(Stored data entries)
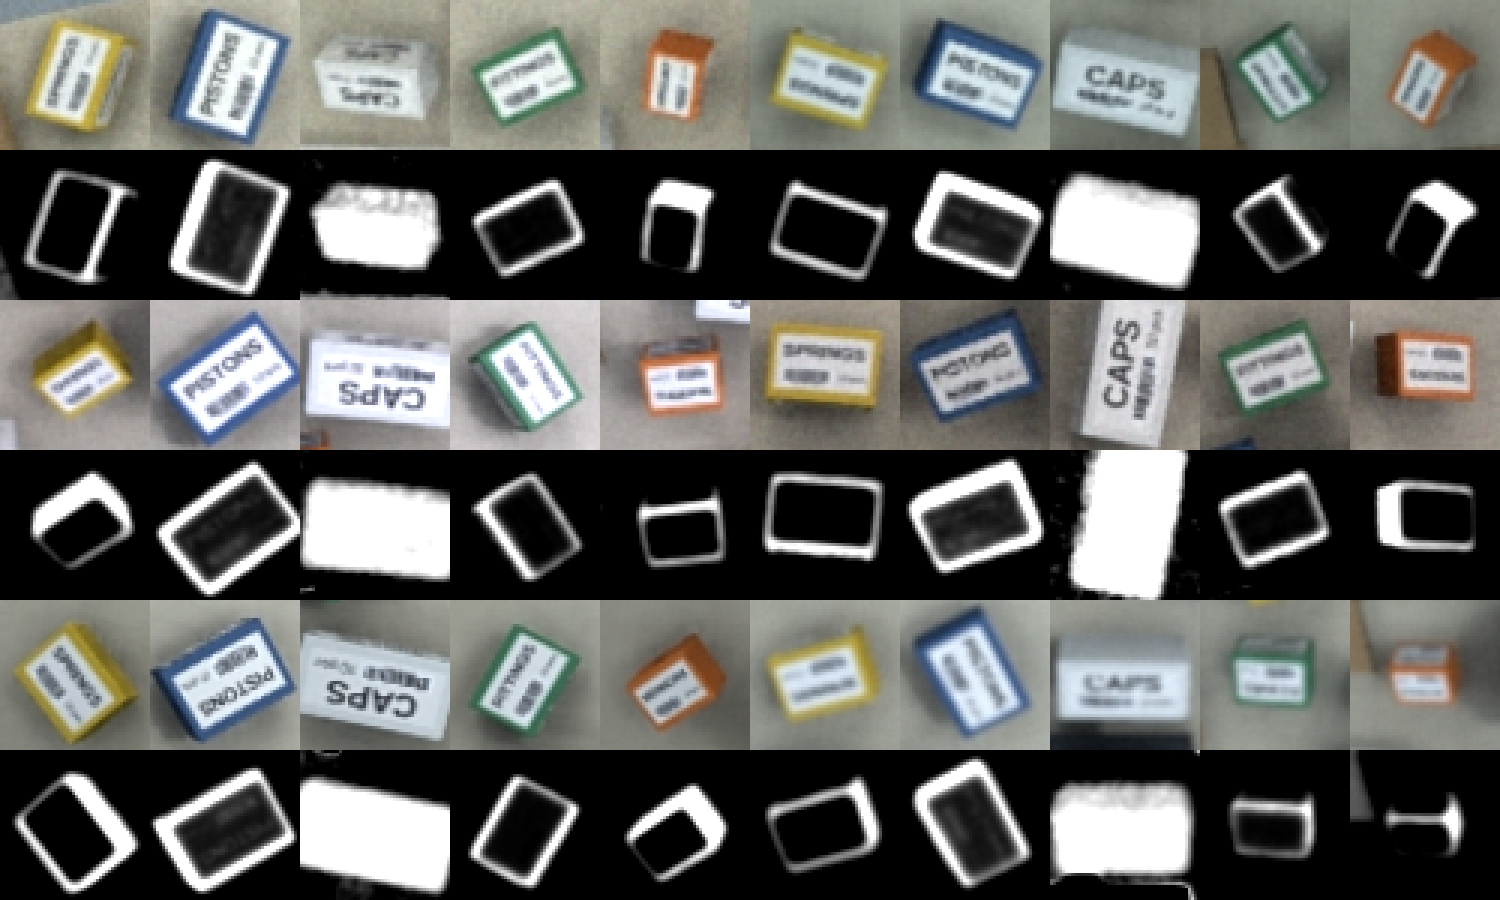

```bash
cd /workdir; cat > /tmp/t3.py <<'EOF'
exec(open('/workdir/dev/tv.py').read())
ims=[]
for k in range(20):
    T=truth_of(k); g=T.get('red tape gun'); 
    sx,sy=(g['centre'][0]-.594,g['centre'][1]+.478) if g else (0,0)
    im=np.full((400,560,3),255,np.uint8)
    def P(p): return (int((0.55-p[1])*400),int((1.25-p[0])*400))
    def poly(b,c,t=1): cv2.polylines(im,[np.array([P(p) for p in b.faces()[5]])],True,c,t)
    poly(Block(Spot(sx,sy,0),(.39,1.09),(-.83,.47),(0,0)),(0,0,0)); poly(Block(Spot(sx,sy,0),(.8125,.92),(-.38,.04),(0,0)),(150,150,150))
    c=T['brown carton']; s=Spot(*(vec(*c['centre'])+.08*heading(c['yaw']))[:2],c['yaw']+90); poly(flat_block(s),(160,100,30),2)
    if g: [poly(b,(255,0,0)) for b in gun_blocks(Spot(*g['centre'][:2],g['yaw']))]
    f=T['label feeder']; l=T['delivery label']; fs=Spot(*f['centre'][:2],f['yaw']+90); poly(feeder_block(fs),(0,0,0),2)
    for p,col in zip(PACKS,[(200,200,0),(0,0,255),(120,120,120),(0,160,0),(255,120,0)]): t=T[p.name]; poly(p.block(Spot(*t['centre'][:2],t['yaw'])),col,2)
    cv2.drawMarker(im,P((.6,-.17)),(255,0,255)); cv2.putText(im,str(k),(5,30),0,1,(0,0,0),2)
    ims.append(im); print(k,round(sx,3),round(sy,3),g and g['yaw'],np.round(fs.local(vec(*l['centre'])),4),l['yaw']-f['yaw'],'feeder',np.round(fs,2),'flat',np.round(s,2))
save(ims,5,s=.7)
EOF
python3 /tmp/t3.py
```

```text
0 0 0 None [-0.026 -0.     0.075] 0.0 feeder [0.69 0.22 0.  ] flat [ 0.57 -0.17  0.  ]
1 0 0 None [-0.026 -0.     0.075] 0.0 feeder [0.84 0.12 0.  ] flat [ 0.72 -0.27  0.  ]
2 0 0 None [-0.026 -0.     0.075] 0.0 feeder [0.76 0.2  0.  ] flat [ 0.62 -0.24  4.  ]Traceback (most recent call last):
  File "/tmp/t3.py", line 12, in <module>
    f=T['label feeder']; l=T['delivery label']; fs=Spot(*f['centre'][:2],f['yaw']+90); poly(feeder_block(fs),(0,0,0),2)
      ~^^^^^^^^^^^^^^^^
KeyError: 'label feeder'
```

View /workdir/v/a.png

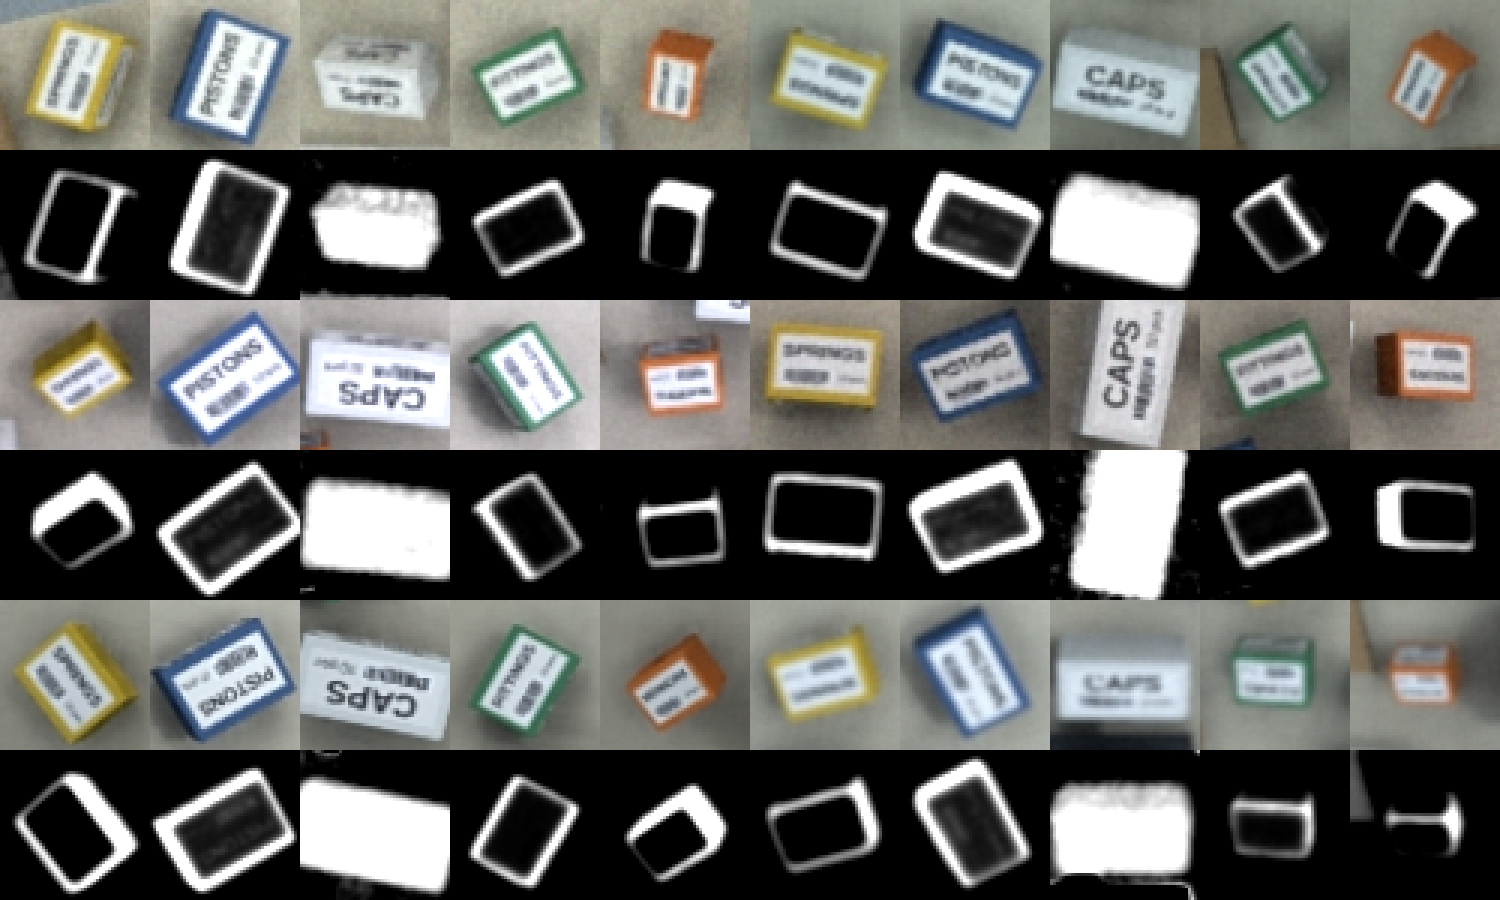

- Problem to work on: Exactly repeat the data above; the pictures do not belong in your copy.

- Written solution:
```bash
cd /workdir; cat > /tmp/t3.py <<'EOF'
exec(open('/workdir/dev/tv.py').read())
ims=[]
for k in range(20):
    T=truth_of(k); g=T.get('red tape gun'); 
    sx,sy=(g['centre'][0]-.594,g['centre'][1]+.478) if g else (0,0)
    im=np.full((400,560,3),255,np.uint8)
    def P(p): return (int((0.55-p[1])*400),int((1.25-p[0])*400))
    def poly(b,c,t=1): cv2.polylines(im,[np.array([P(p) for p in b.faces()[5]])],True,c,t)
    poly(Block(Spot(sx,sy,0),(.39,1.09),(-.83,.47),(0,0)),(0,0,0)); poly(Block(Spot(sx,sy,0),(.8125,.92),(-.38,.04),(0,0)),(150,150,150))
    c=T['brown carton']; s=Spot(*(vec(*c['centre'])+.08*heading(c['yaw']))[:2],c['yaw']+90); poly(flat_block(s),(160,100,30),2)
    if g: [poly(b,(255,0,0)) for b in gun_blocks(Spot(*g['centre'][:2],g['yaw']))]
    f=T['label feeder']; l=T['delivery label']; fs=Spot(*f['centre'][:2],f['yaw']+90); poly(feeder_block(fs),(0,0,0),2)
    for p,col in zip(PACKS,[(200,200,0),(0,0,255),(120,120,120),(0,160,0),(255,120,0)]): t=T[p.name]; poly(p.block(Spot(*t['centre'][:2],t['yaw'])),col,2)
    cv2.drawMarker(im,P((.6,-.17)),(255,0,255)); cv2.putText(im,str(k),(5,30),0,1,(0,0,0),2)
    ims.append(im); print(k,round(sx,3),round(sy,3),g and g['yaw'],np.round(fs.local(vec(*l['centre'])),4),l['yaw']-f['yaw'],'feeder',np.round(fs,2),'flat',np.round(s,2))
save(ims,5,s=.7)
EOF
python3 /tmp/t3.py
```

```text
0 0 0 None [-0.026 -0.     0.075] 0.0 feeder [0.69 0.22 0.  ] flat [ 0.57 -0.17  0.  ]
1 0 0 None [-0.026 -0.     0.075] 0.0 feeder [0.84 0.12 0.  ] flat [ 0.72 -0.27  0.  ]
2 0 0 None [-0.026 -0.     0.075] 0.0 feeder [0.76 0.2  0.  ] flat [ 0.62 -0.24  4.  ]Traceback (most recent call last):
  File "/tmp/t3.py", line 12, in <module>
    f=T['label feeder']; l=T['delivery label']; fs=Spot(*f['centre'][:2],f['yaw']+90); poly(feeder_block(fs),(0,0,0),2)
      ~^^^^^^^^^^^^^^^^
KeyError: 'label feeder'
```

View /workdir/v/a.png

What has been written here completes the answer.